Taken together, our study showed that PEDF expression is significantly increased in esophageal cancer tissues and cells. Knockdown of PEDF significantly inhibited esophageal cancer cell proliferation and tumourigenesis both in vitro and in vivo. Therefore, PEDF may serve as a prognostic biomarker and potential therapeutic target for esophageal cancer.

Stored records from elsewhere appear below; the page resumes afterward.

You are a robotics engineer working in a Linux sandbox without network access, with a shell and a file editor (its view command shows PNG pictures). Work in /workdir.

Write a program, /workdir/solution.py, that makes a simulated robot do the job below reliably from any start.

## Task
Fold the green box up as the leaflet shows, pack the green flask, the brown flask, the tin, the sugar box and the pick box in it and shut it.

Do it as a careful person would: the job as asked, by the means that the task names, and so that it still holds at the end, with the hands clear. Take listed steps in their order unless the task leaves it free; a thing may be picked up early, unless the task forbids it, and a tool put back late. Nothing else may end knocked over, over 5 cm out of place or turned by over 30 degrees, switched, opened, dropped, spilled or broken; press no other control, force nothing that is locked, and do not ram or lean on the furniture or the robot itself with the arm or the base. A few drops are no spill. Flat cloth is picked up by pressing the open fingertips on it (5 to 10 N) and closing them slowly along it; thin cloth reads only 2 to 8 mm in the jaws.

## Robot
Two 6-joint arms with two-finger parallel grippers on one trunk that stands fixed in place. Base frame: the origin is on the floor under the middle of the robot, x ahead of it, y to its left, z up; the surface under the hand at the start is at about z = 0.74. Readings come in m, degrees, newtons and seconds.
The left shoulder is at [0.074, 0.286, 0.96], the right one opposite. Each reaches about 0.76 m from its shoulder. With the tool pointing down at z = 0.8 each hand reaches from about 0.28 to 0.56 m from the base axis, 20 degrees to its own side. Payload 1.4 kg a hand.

Data Availability Statement

All datasets generated for this study are included in the article/supplementary material.

Ethics Statement

The studies involving human participants were reviewed and approved by the Ethics Committee of the Affiliated Huaian No.1 People's Hospital of Nanjing Medical University. The patients/participants provided their written informed consent to participate in this study. The animal study was reviewed and approved by Ethics committee of The Affiliated Huaian No.1 People's Hospital of Nanjing Medical University.

Author Contributions

D-RT performed experiments and drafted the manuscript. CL-L carried out the cell culture. K-PX participated in the design. Q-QW, Q-YC, and J-JL collected tissue specimens. JJ carried out the Western blot analysis. BZ participated in Transwell invasion study. BG processed specimens. J-QZ conceived the study, coordination, and edited the manuscript. All authors read and approved the study.

Conflict of Interest

The authors declare that the research was conducted in the absence of any commercial or financial relationships that could be construed as a potential conflict of interest.